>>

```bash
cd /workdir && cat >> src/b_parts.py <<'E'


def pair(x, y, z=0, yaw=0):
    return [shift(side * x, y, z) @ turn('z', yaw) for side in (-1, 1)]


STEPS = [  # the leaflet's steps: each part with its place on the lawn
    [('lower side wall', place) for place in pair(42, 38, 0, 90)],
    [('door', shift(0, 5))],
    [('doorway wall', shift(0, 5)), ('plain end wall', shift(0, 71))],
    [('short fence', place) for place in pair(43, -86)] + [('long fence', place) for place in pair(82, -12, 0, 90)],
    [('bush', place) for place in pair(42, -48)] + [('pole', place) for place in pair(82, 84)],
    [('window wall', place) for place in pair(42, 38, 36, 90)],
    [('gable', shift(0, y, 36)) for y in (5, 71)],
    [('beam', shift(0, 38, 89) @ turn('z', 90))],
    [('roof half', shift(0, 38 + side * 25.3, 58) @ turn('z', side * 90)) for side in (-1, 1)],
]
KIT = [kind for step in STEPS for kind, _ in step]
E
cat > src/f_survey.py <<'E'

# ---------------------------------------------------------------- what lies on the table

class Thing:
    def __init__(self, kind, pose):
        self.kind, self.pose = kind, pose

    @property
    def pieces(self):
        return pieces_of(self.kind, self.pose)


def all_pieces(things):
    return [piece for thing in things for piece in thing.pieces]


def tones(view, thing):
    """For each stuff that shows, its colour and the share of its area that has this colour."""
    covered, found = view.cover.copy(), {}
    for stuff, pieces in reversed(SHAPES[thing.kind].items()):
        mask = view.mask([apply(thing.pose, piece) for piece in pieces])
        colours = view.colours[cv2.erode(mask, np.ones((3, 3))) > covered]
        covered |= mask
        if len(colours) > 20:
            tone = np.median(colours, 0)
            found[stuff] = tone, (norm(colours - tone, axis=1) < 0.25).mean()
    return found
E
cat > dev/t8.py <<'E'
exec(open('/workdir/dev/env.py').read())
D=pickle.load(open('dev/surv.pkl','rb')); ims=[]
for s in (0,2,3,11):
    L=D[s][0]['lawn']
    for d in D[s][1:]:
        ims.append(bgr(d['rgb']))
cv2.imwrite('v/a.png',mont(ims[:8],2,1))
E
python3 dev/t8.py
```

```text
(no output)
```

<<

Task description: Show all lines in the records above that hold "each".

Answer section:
STEPS = [  # the leaflet's steps: each part with its place on the lawn
    """For each stuff that shows, its colour and the share of its area that has this colour."""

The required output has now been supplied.